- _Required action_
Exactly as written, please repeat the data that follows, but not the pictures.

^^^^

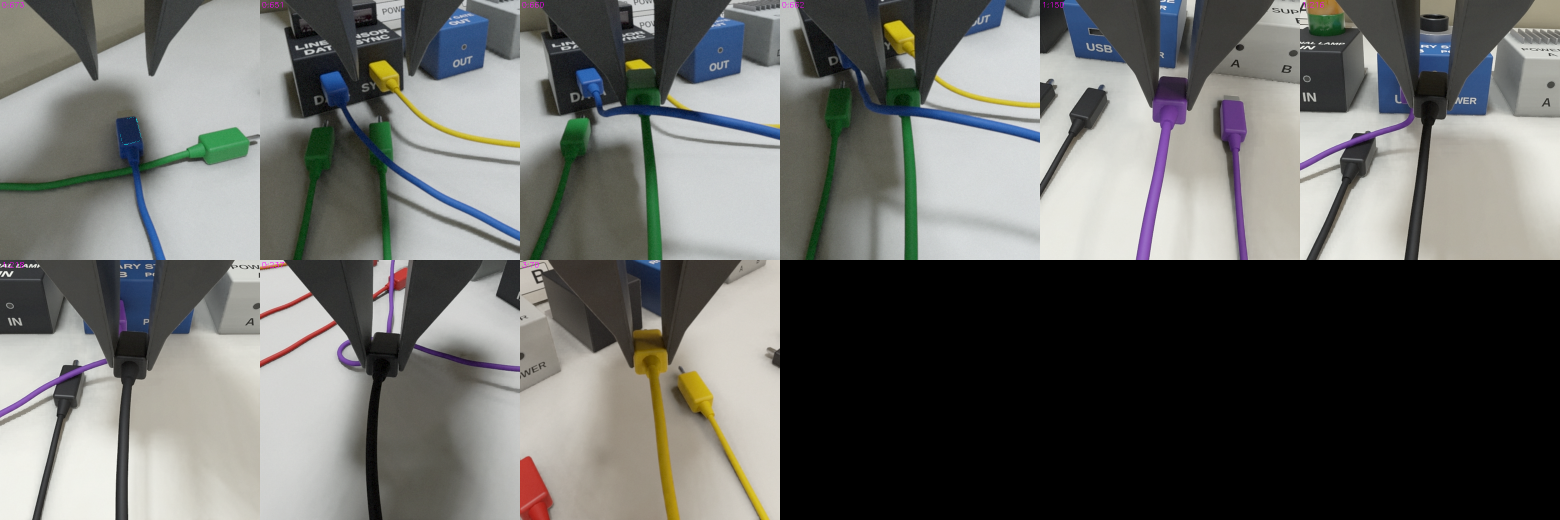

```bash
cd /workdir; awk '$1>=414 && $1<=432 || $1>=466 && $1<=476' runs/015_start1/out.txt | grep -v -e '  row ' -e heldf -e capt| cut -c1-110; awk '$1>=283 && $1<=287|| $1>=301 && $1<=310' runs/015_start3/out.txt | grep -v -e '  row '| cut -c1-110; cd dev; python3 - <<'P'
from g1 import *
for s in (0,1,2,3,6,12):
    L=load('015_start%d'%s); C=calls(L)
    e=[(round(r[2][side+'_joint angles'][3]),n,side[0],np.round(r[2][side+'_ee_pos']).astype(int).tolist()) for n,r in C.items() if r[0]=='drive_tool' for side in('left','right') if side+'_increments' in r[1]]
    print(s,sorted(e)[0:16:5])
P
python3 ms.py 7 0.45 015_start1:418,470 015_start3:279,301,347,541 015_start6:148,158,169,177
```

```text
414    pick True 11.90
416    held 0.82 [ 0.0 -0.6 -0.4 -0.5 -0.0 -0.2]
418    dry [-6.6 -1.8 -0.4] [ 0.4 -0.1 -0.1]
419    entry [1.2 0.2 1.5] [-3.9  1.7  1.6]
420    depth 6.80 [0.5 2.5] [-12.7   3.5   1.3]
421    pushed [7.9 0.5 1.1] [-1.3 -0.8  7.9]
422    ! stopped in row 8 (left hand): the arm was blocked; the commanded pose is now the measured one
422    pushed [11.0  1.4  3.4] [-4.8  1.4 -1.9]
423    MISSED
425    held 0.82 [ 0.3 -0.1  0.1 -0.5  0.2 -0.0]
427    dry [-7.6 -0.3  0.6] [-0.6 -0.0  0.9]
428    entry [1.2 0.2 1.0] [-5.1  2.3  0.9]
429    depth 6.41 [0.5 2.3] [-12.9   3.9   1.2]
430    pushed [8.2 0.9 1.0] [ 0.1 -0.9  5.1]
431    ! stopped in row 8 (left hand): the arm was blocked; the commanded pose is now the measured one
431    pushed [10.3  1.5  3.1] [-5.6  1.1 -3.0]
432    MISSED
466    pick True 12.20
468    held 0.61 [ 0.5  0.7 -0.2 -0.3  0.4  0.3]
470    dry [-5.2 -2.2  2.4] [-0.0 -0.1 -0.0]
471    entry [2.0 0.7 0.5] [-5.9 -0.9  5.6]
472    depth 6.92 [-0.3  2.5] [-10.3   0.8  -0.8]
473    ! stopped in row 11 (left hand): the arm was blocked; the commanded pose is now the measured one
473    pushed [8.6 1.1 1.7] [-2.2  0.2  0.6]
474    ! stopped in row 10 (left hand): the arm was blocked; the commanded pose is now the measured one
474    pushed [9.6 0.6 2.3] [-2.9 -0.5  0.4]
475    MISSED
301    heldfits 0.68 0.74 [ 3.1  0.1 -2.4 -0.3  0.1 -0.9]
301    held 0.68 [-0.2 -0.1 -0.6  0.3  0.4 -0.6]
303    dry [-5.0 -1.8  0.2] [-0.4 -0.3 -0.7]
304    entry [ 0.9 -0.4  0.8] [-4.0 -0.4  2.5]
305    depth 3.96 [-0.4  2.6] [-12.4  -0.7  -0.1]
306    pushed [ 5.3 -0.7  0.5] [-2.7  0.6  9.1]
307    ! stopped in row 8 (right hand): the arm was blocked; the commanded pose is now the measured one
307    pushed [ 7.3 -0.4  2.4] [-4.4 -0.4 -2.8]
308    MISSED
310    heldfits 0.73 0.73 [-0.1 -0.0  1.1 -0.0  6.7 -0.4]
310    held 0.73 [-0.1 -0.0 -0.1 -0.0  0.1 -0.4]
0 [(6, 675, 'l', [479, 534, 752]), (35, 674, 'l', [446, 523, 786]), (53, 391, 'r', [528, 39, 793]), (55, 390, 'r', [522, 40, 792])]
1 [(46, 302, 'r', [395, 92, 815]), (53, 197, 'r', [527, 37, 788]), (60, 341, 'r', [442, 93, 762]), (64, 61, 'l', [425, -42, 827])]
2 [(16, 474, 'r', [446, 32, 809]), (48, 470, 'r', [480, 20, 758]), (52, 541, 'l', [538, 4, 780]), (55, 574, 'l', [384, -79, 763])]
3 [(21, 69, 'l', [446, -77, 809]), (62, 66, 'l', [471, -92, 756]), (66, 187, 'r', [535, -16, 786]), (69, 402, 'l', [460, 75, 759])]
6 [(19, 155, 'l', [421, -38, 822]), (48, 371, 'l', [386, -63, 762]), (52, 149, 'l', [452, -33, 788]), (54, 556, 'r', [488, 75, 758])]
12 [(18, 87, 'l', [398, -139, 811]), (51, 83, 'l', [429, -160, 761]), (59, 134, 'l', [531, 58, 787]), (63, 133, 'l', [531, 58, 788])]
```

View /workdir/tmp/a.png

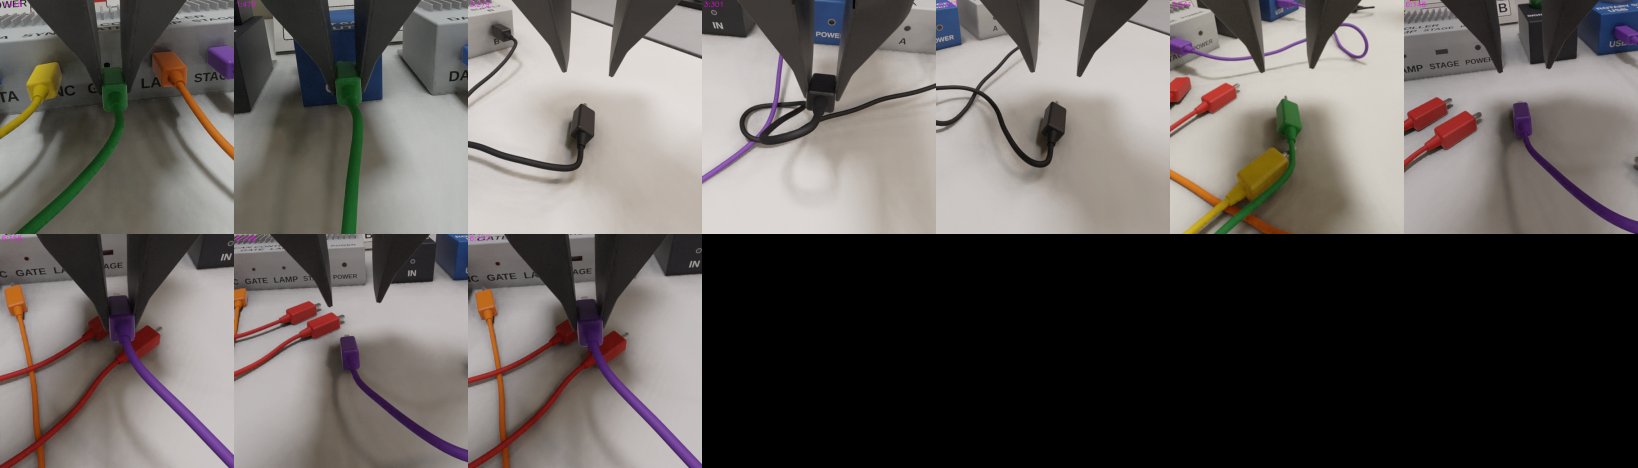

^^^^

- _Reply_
```bash
cd /workdir; awk '$1>=414 && $1<=432 || $1>=466 && $1<=476' runs/015_start1/out.txt | grep -v -e '  row ' -e heldf -e capt| cut -c1-110; awk '$1>=283 && $1<=287|| $1>=301 && $1<=310' runs/015_start3/out.txt | grep -v -e '  row '| cut -c1-110; cd dev; python3 - <<'P'
from g1 import *
for s in (0,1,2,3,6,12):
    L=load('015_start%d'%s); C=calls(L)
    e=[(round(r[2][side+'_joint angles'][3]),n,side[0],np.round(r[2][side+'_ee_pos']).astype(int).tolist()) for n,r in C.items() if r[0]=='drive_tool' for side in('left','right') if side+'_increments' in r[1]]
    print(s,sorted(e)[0:16:5])
P
python3 ms.py 7 0.45 015_start1:418,470 015_start3:279,301,347,541 015_start6:148,158,169,177
```

```text
414    pick True 11.90
416    held 0.82 [ 0.0 -0.6 -0.4 -0.5 -0.0 -0.2]
418    dry [-6.6 -1.8 -0.4] [ 0.4 -0.1 -0.1]
419    entry [1.2 0.2 1.5] [-3.9  1.7  1.6]
420    depth 6.80 [0.5 2.5] [-12.7   3.5   1.3]
421    pushed [7.9 0.5 1.1] [-1.3 -0.8  7.9]
422    ! stopped in row 8 (left hand): the arm was blocked; the commanded pose is now the measured one
422    pushed [11.0  1.4  3.4] [-4.8  1.4 -1.9]
423    MISSED
425    held 0.82 [ 0.3 -0.1  0.1 -0.5  0.2 -0.0]
427    dry [-7.6 -0.3  0.6] [-0.6 -0.0  0.9]
428    entry [1.2 0.2 1.0] [-5.1  2.3  0.9]
429    depth 6.41 [0.5 2.3] [-12.9   3.9   1.2]
430    pushed [8.2 0.9 1.0] [ 0.1 -0.9  5.1]
431    ! stopped in row 8 (left hand): the arm was blocked; the commanded pose is now the measured one
431    pushed [10.3  1.5  3.1] [-5.6  1.1 -3.0]
432    MISSED
466    pick True 12.20
468    held 0.61 [ 0.5  0.7 -0.2 -0.3  0.4  0.3]
470    dry [-5.2 -2.2  2.4] [-0.0 -0.1 -0.0]
471    entry [2.0 0.7 0.5] [-5.9 -0.9  5.6]
472    depth 6.92 [-0.3  2.5] [-10.3   0.8  -0.8]
473    ! stopped in row 11 (left hand): the arm was blocked; the commanded pose is now the measured one
473    pushed [8.6 1.1 1.7] [-2.2  0.2  0.6]
474    ! stopped in row 10 (left hand): the arm was blocked; the commanded pose is now the measured one
474    pushed [9.6 0.6 2.3] [-2.9 -0.5  0.4]
475    MISSED
301    heldfits 0.68 0.74 [ 3.1  0.1 -2.4 -0.3  0.1 -0.9]
301    held 0.68 [-0.2 -0.1 -0.6  0.3  0.4 -0.6]
303    dry [-5.0 -1.8  0.2] [-0.4 -0.3 -0.7]
304    entry [ 0.9 -0.4  0.8] [-4.0 -0.4  2.5]
305    depth 3.96 [-0.4  2.6] [-12.4  -0.7  -0.1]
306    pushed [ 5.3 -0.7  0.5] [-2.7  0.6  9.1]
307    ! stopped in row 8 (right hand): the arm was blocked; the commanded pose is now the measured one
307    pushed [ 7.3 -0.4  2.4] [-4.4 -0.4 -2.8]
308    MISSED
310    heldfits 0.73 0.73 [-0.1 -0.0  1.1 -0.0  6.7 -0.4]
310    held 0.73 [-0.1 -0.0 -0.1 -0.0  0.1 -0.4]
0 [(6, 675, 'l', [479, 534, 752]), (35, 674, 'l', [446, 523, 786]), (53, 391, 'r', [528, 39, 793]), (55, 390, 'r', [522, 40, 792])]
1 [(46, 302, 'r', [395, 92, 815]), (53, 197, 'r', [527, 37, 788]), (60, 341, 'r', [442, 93, 762]), (64, 61, 'l', [425, -42, 827])]
2 [(16, 474, 'r', [446, 32, 809]), (48, 470, 'r', [480, 20, 758]), (52, 541, 'l', [538, 4, 780]), (55, 574, 'l', [384, -79, 763])]
3 [(21, 69, 'l', [446, -77, 809]), (62, 66, 'l', [471, -92, 756]), (66, 187, 'r', [535, -16, 786]), (69, 402, 'l', [460, 75, 759])]
6 [(19, 155, 'l', [421, -38, 822]), (48, 371, 'l', [386, -63, 762]), (52, 149, 'l', [452, -33, 788]), (54, 556, 'r', [488, 75, 758])]
12 [(18, 87, 'l', [398, -139, 811]), (51, 83, 'l', [429, -160, 761]), (59, 134, 'l', [531, 58, 787]), (63, 133, 'l', [531, 58, 788])]
```

View /workdir/tmp/a.png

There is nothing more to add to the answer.